We are experiencing a remarkable period in economic history where the market has produced uninterrupted gains since March 2009. According to David Kelly, chief global strategist at JPMorgan Funds, “The pessimism that’s been a hallmark of the bull market has actually ensured its longevity.” Entrepreneurs and venture capitalists have also benefited from the current environment in that they are able raise the capital they need to fund and develop groundbreaking technologies, create entirely new industries, and produce record-breaking returns for investors.
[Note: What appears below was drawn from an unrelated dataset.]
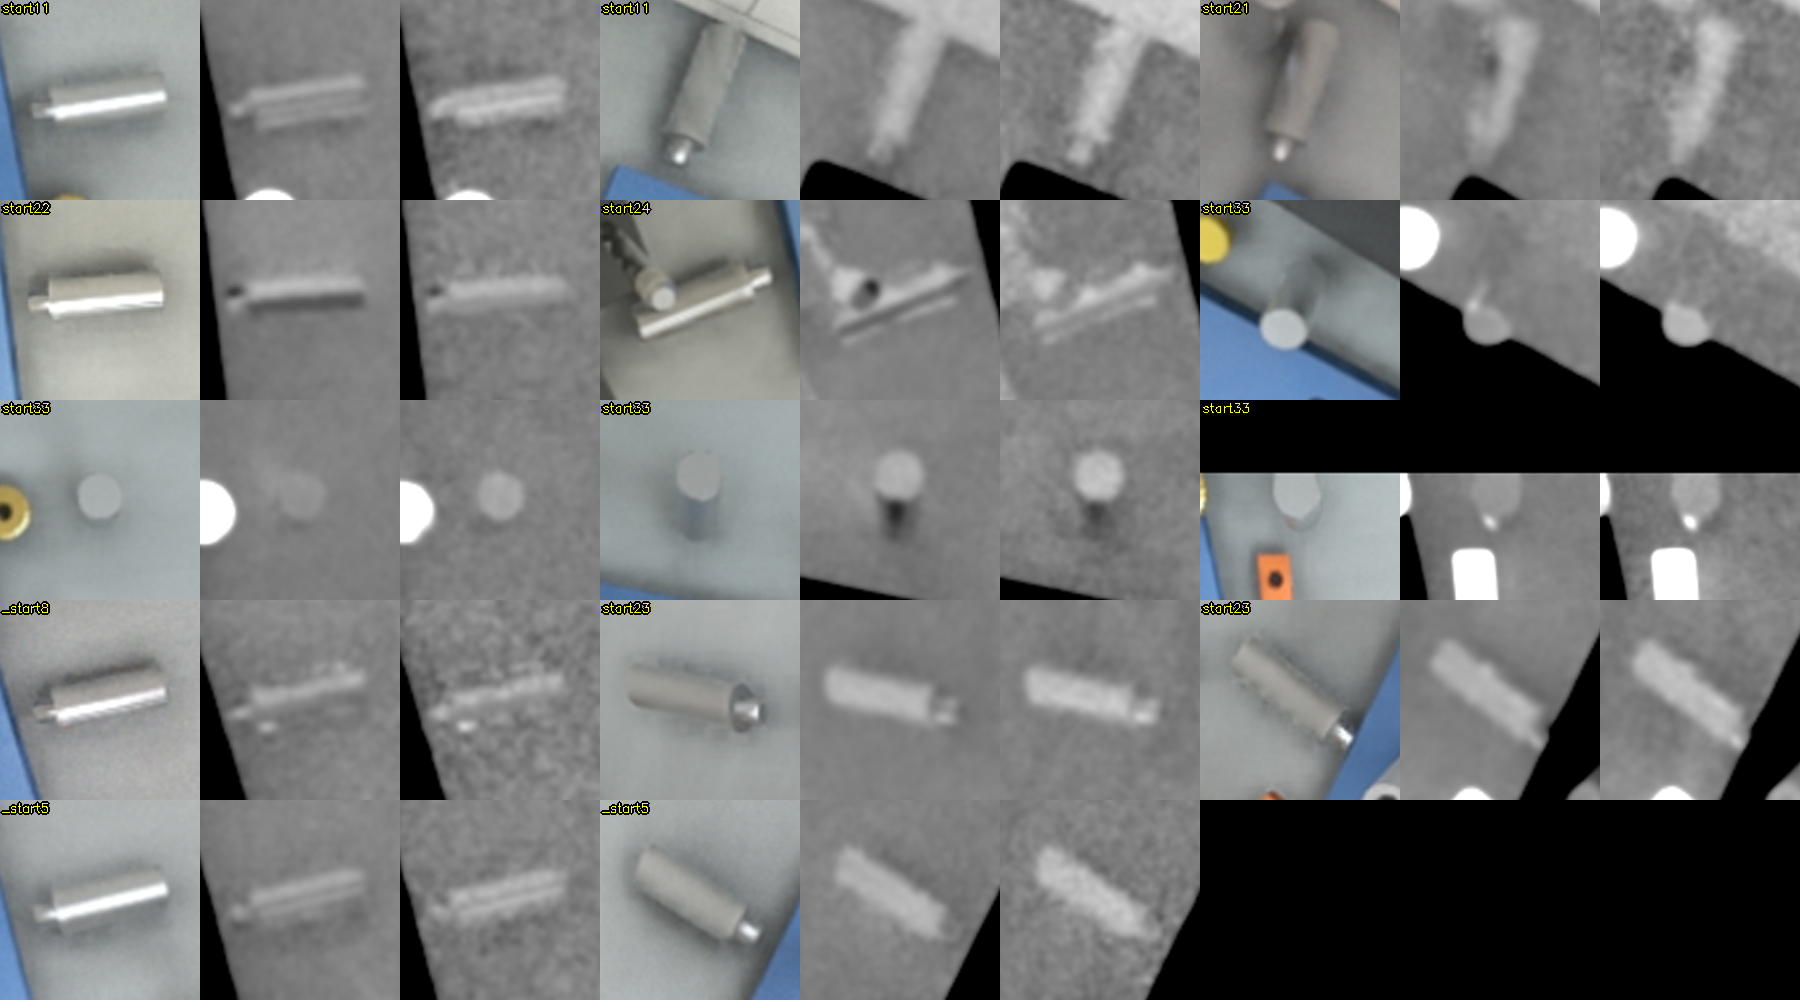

The economic outlook in the United States is generally positive. While recessionary fears are beginning to surface, there aren’t a mounting number of immediate and clear indicators that suggest the economy is set to fall into a tailspin. America has been in a bull market for the last 10 years and corporate profits are at record highs. In fact, many companies have so much excess cash that instead of raising money from investors (by issuing more stock) they’ve been returning cash to shareholders in the form of stock buybacks.
At the end of the 2nd quarter US GDP was at an astounding 4.2%, 200 basis points higher than the previous quarter. Historically, GDP hovers between 1.5% to 2.5%, suggesting that current GDP levels are not sustainable in the long run. According to Reuters, “The robust growth in the second quarter is unlikely to be sustained given the one-off drivers such as a $1.5 trillion tax cut package, which provided a jolt to consumer spending after a lackluster first quarter, and a front-loading of soybean exports to China to beat retaliatory trade tariffs.”(1)
Unemployment remains low at 3.9% (as of 9/7/2018)(2), but wage growth has stagnated. In June 2018, wage growth in the United States increased to 4.83 percent. For added perspective, wage growth in the United States averaged 6.22 percent from 1960 until 2018, reaching an all-time high of 13.78 percent in January of 1979 and a record low of -5.88 percent in March of 2009.
As the economy improves we should expect the Federal Reserve (the Fed) to continue increasing interest rates. On September 26, 2018 the Fed raised interest rates for the third time this year from 2.00% to 2.25%. When the Fed raises interest rates it is a strong signal of its increased confidence in the US economy.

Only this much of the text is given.